佐藤は作品の形状にとどまらず、空間との調和や時間の経過に対しても常に高い意識を持ち制作にアプローチする。風や光や水など、私たちを取り巻く環境、気配、動きあるものを鋭敏に捉え、精緻に設計へ落とし込んでいくのである。硬くて重い従来の金属のイメージとは異なり、自然を享受し空気が通り抜ける快適さ・透過性を感じさせるしなやかで凛とした佇まいに、その思考は明確にあらわれている。
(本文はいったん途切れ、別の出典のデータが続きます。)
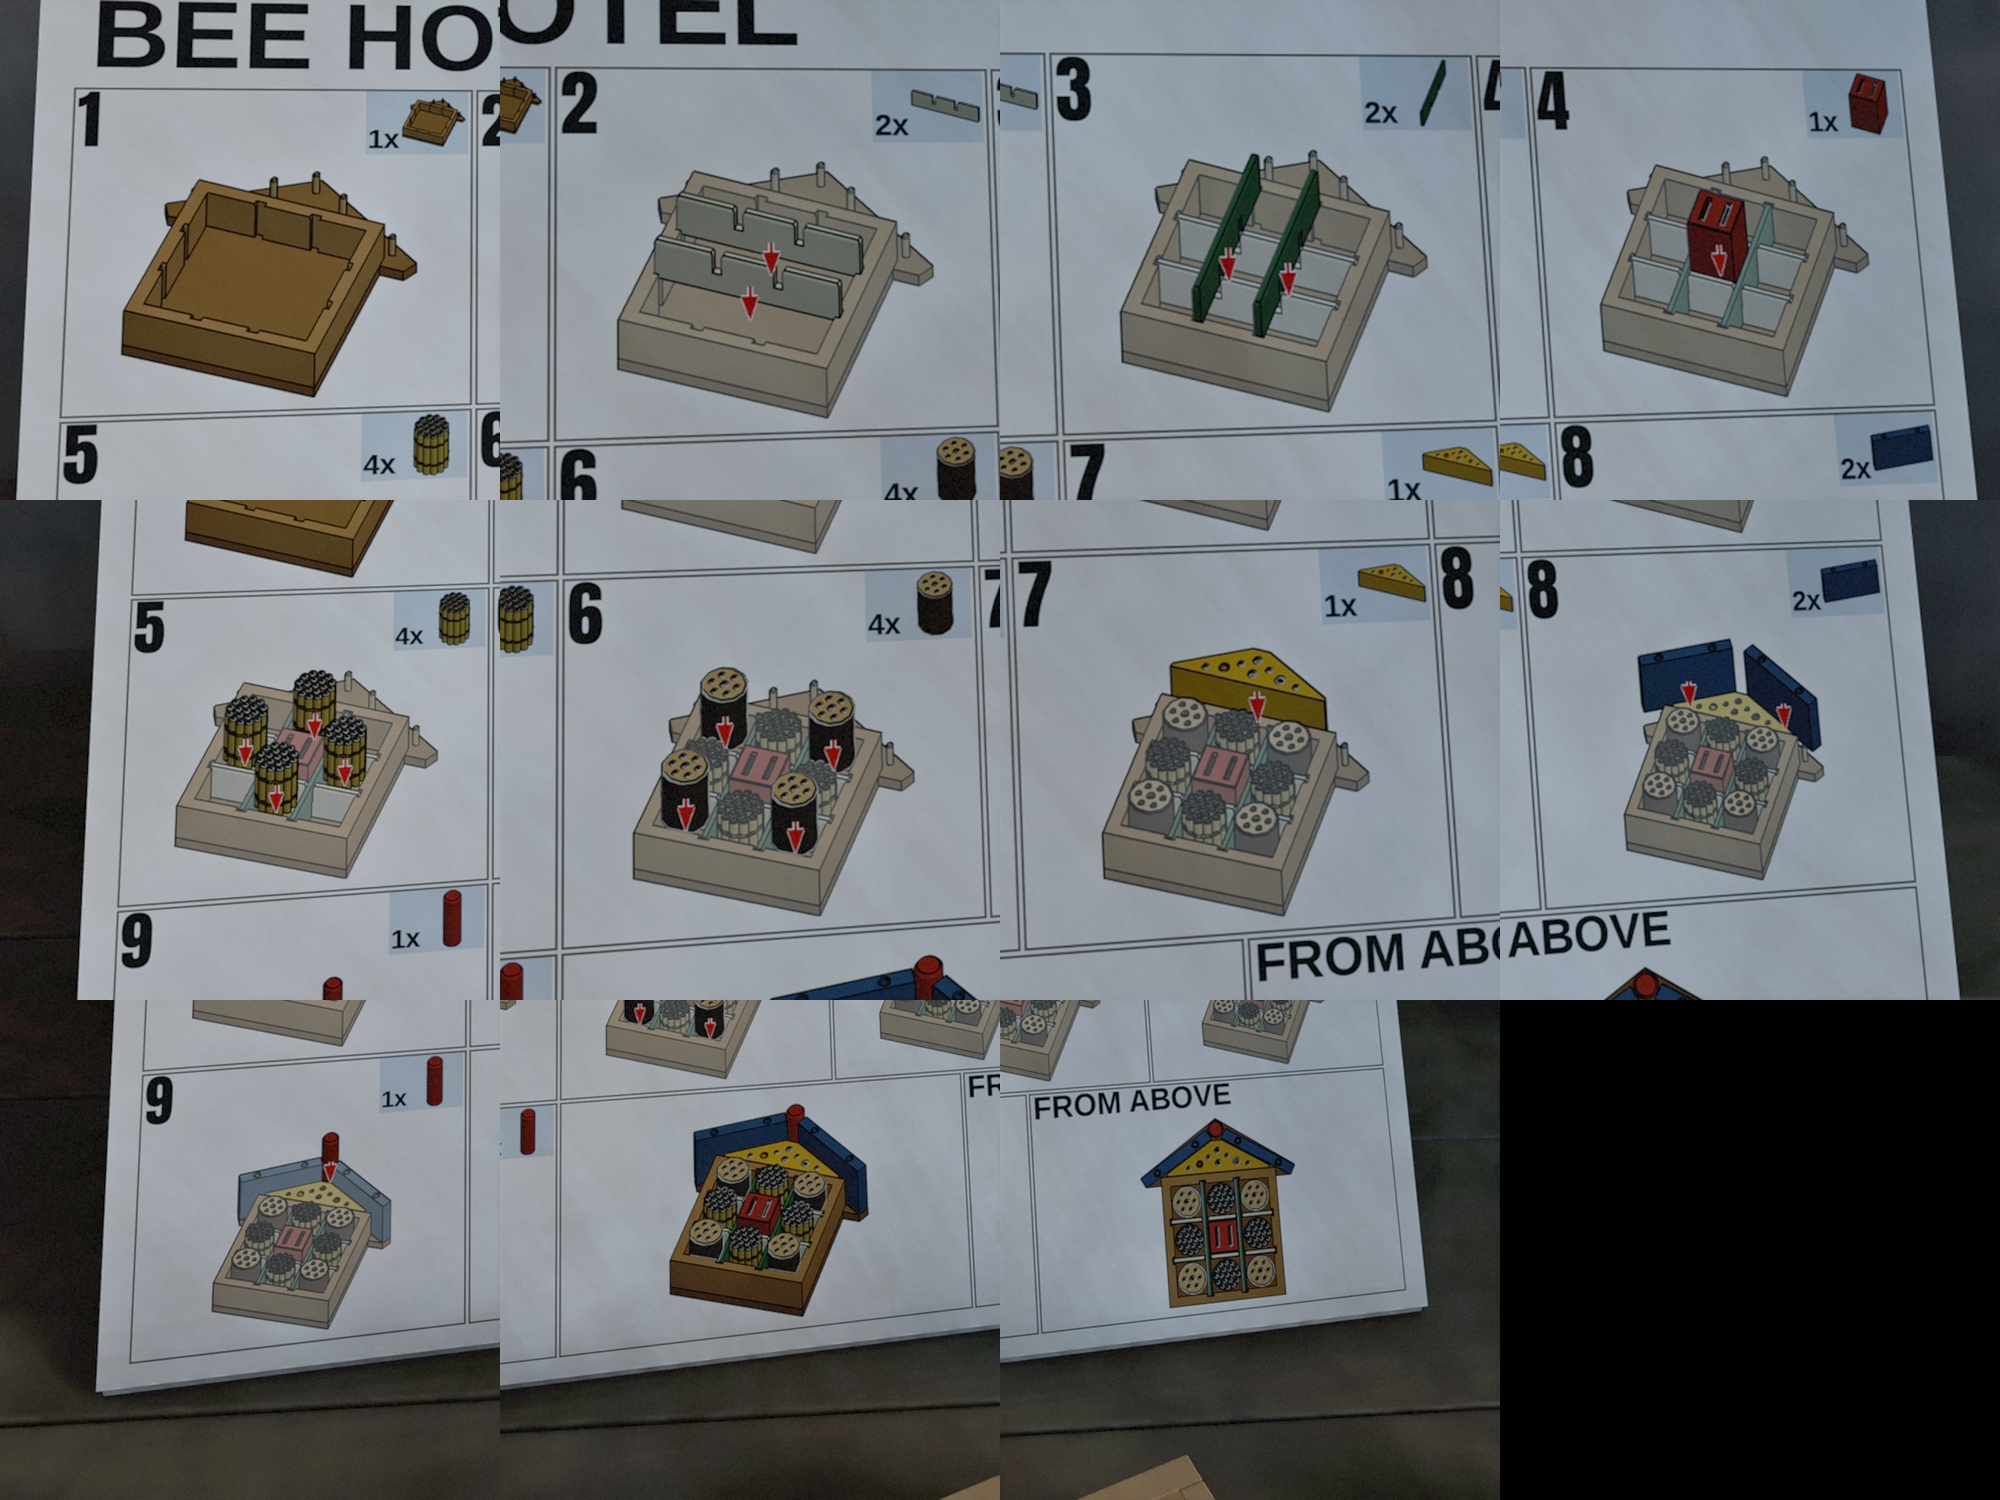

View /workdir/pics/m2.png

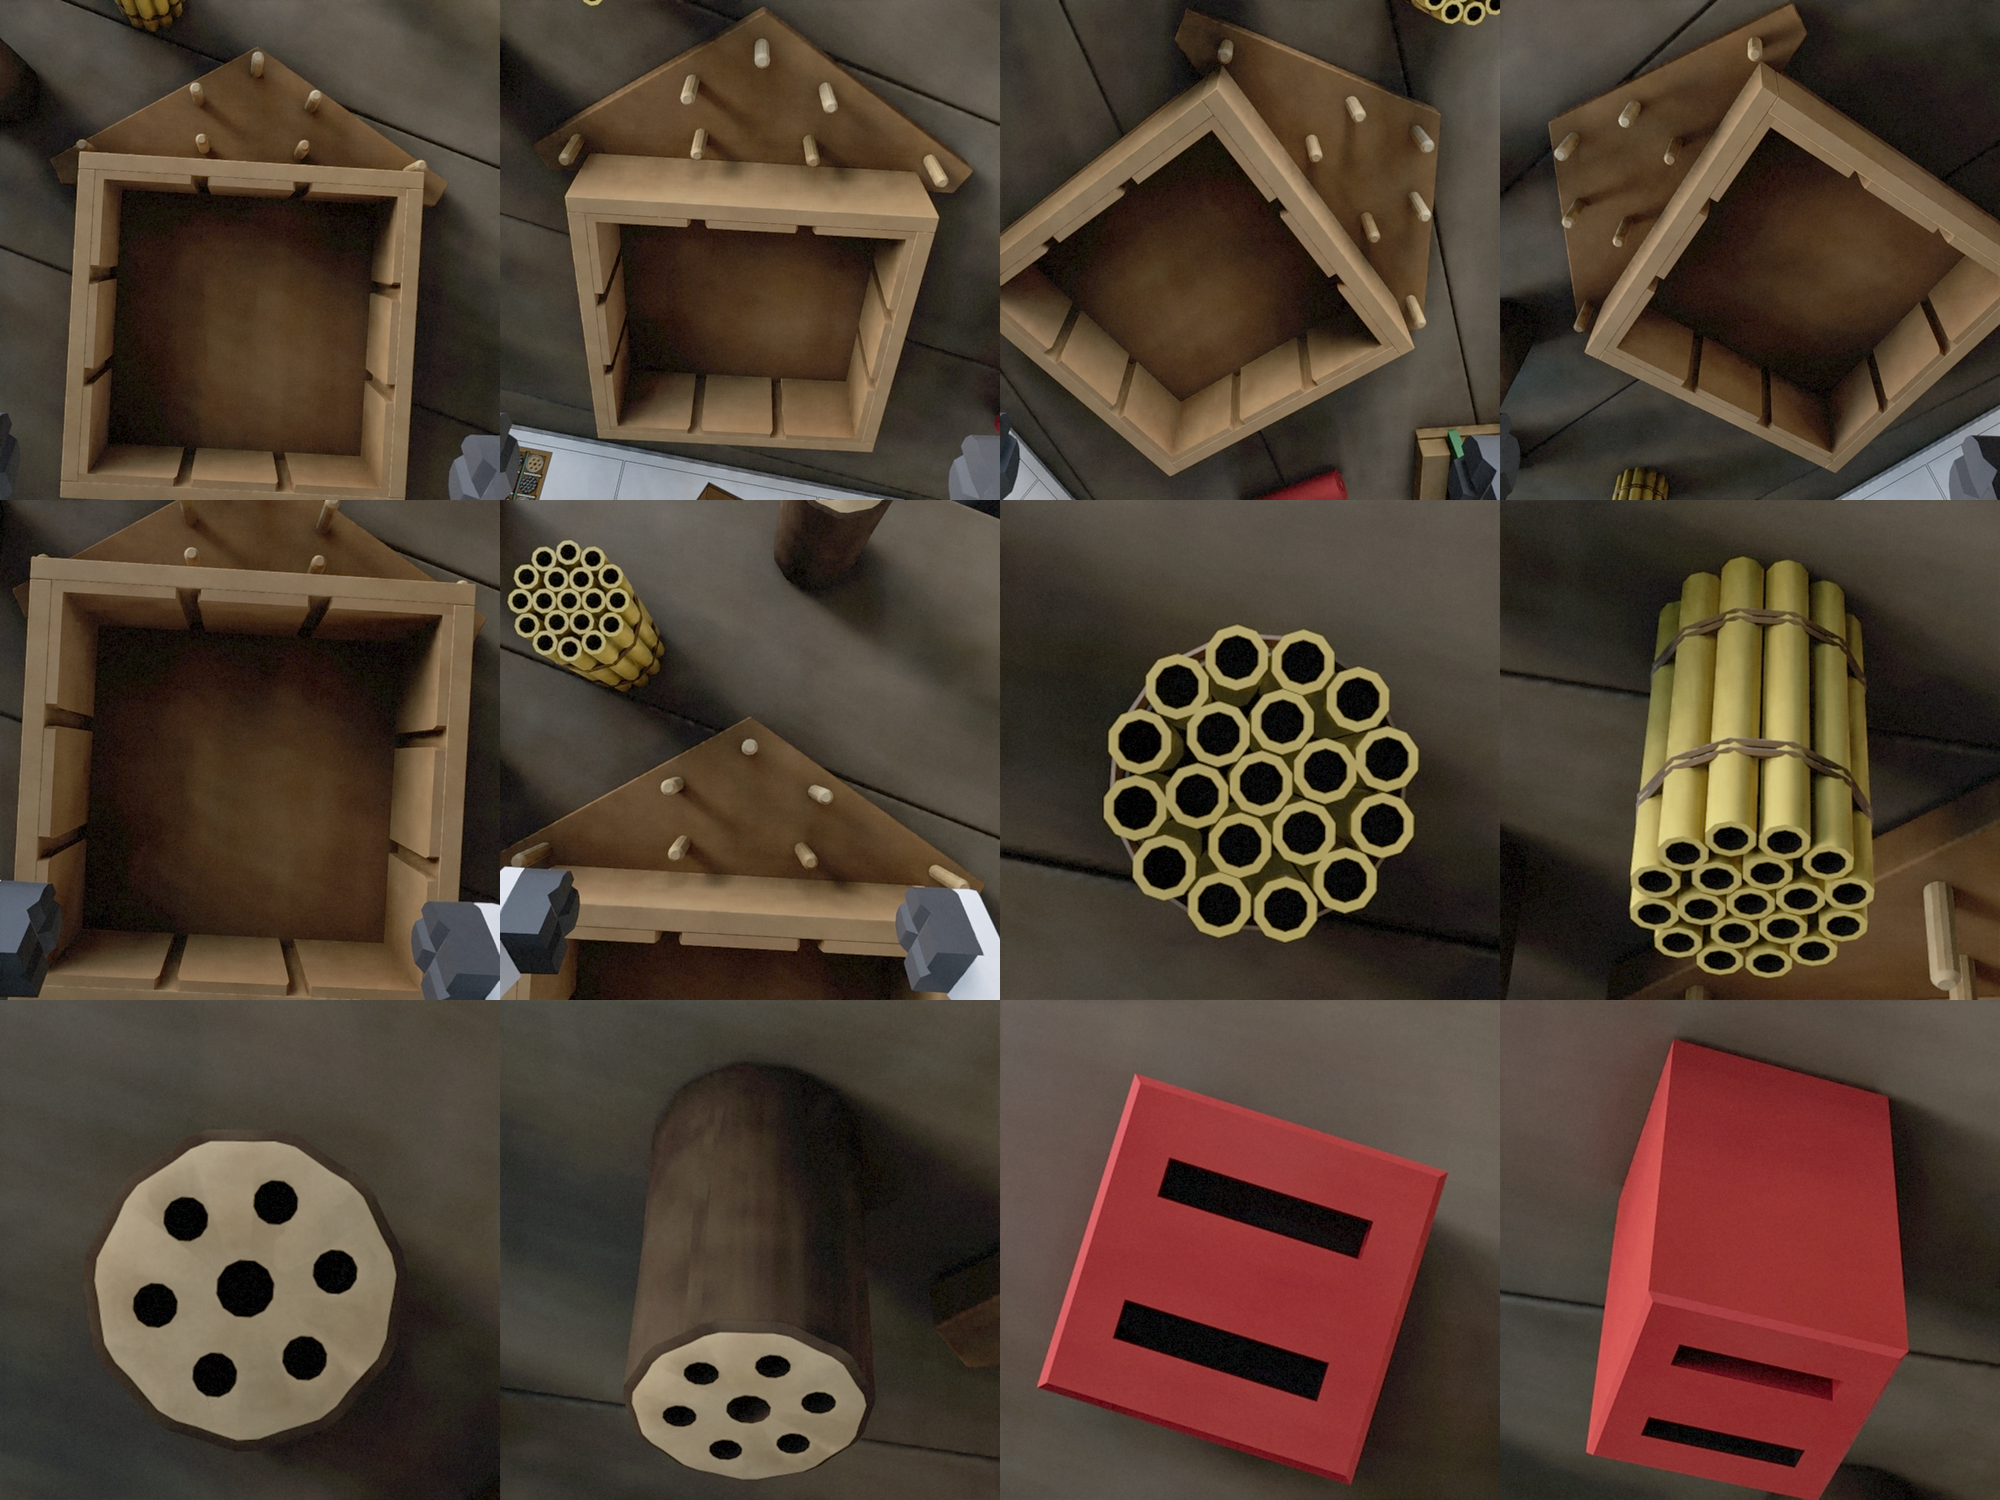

今回のパブリックアート設置は、1987年竣工の旧りそな船場ビルが一部改修され、TODA BUILDING心斎橋へと生まれ変わるプロジェクトの一環として行われた。30年来のビルに新たな息吹が吹き込まれる舞台設定に、佐藤は「爽やかな風が流れるイメージが舞い降りた」という。そして過去から現在・未来へと受け継がれながらも、絶え間なく新鮮な風が流れ込み、ポジティブなエネルギーが生まれる場となるよう願いを込めて本作を制作した。
ステンレスのヘアラインと光沢それぞれの仕上げがシルバーの曲線とともにリズムをつくり、《Silver Wind》はさまざまな光を受けて多彩な輝きを放つ。さらに夜間には四方からのライティング演出によってシルエットは重層的に浮かび上がり、背景に敷きつめられた天然石との素材対比や、奥行きがわずかに異なる全10パーツの配置の妙とも相まって、本作は建物と一体で深遠な風景をつくりだすこととなった。
経済と文化芸術の多様な交流により新たな価値と対話が生み出され、さらにこの場が活性化していく未来に私たちは胸が高鳴る。